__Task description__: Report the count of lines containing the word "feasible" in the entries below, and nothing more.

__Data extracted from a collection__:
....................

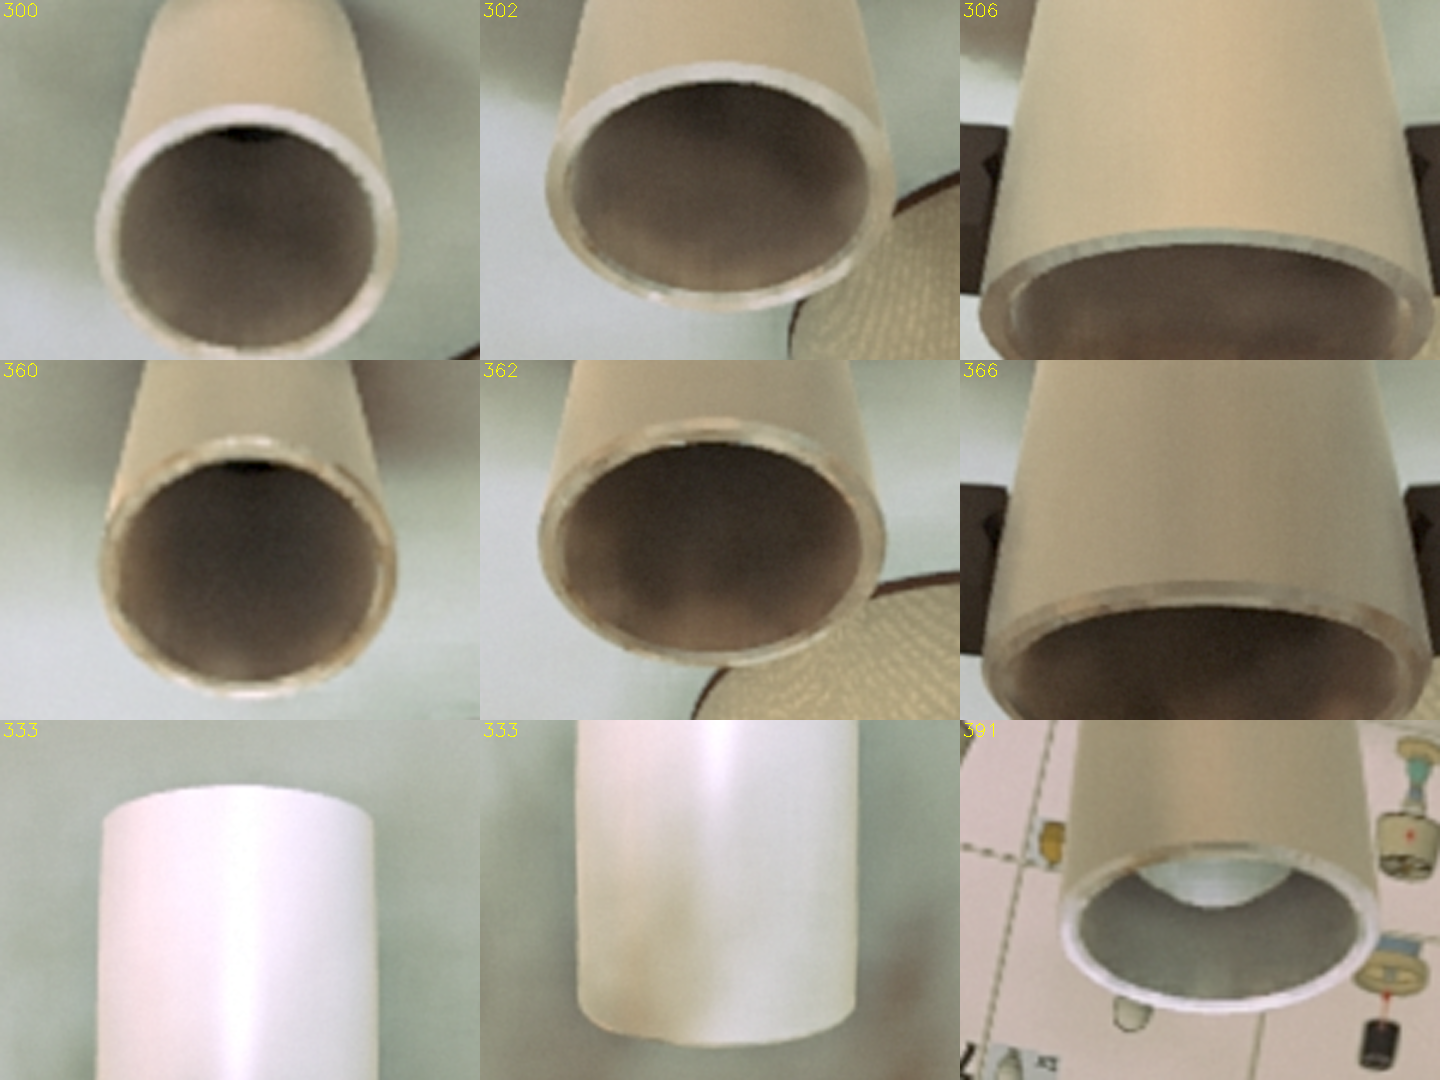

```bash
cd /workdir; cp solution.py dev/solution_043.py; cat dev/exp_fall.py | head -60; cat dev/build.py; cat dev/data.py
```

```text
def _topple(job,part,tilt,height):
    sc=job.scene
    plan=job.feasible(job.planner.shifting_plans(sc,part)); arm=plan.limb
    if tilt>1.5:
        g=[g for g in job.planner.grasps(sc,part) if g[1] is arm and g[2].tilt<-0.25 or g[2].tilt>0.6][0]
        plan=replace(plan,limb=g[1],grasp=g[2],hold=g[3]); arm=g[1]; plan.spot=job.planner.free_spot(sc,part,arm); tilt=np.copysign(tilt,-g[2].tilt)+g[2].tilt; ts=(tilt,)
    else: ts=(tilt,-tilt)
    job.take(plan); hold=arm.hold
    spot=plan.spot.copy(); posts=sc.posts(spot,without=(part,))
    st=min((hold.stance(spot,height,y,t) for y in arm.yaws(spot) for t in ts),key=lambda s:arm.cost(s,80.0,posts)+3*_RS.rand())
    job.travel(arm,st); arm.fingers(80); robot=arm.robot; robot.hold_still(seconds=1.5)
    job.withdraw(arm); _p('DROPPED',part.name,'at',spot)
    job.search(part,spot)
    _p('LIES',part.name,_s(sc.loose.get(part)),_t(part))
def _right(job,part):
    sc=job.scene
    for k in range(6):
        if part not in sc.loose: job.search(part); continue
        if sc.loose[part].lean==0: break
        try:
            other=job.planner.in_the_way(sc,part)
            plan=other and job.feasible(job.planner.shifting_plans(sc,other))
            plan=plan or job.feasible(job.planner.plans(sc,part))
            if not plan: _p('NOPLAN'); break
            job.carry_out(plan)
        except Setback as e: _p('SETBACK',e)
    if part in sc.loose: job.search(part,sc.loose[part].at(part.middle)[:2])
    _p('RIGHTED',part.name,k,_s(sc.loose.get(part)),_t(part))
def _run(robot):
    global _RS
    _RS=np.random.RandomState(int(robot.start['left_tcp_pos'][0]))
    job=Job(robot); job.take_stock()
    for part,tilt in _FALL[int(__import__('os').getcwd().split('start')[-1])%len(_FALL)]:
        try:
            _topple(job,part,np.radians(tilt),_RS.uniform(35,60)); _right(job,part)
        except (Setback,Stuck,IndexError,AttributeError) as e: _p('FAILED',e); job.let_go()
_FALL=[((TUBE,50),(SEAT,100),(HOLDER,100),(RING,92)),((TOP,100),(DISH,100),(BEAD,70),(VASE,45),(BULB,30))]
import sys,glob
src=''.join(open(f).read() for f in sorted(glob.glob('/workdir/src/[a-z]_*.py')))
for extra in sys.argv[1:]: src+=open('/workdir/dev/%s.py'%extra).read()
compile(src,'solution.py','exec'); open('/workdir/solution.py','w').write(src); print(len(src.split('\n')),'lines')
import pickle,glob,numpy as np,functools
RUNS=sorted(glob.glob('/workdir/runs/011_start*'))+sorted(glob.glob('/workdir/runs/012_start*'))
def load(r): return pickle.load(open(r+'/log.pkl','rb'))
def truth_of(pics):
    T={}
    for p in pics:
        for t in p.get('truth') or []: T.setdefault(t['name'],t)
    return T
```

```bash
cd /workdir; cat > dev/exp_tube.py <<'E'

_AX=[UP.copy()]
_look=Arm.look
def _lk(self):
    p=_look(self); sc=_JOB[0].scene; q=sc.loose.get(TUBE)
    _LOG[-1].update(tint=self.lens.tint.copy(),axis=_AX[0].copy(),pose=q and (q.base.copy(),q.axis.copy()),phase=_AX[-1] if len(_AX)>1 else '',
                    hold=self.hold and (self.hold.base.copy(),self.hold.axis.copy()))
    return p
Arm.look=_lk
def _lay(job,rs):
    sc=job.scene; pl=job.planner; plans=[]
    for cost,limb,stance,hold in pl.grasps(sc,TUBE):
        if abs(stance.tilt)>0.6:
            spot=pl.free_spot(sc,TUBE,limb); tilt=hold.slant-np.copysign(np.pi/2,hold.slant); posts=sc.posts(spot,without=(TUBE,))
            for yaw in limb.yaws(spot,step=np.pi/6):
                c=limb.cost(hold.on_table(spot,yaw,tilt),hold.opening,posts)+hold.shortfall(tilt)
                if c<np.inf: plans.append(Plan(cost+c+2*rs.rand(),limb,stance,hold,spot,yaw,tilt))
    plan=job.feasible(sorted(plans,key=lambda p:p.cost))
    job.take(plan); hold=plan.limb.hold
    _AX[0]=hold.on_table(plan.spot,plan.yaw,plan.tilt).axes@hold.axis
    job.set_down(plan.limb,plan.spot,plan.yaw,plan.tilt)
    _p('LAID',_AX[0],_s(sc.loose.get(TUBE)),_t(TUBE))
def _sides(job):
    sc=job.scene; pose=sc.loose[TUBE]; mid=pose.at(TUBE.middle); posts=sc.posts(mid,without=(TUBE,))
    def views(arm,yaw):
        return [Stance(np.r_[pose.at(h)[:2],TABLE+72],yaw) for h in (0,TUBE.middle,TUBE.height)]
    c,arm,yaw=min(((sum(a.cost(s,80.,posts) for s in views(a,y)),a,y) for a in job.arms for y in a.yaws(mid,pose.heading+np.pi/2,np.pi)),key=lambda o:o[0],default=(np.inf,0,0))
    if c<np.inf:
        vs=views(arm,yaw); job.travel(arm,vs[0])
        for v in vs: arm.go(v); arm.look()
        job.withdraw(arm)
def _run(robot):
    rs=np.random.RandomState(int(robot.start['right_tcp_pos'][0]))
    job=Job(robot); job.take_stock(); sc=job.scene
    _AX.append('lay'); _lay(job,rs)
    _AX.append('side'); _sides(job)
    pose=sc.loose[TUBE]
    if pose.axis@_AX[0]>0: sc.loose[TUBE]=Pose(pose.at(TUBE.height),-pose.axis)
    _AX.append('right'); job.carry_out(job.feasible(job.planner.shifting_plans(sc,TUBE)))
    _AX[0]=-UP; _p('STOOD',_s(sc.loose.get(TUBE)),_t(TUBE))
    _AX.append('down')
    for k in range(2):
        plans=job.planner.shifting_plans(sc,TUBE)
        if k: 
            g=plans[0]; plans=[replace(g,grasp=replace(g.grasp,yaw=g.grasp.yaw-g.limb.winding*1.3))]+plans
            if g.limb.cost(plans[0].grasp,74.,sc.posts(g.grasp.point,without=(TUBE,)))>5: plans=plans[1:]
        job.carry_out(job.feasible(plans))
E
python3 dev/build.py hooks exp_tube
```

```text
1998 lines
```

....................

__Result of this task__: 6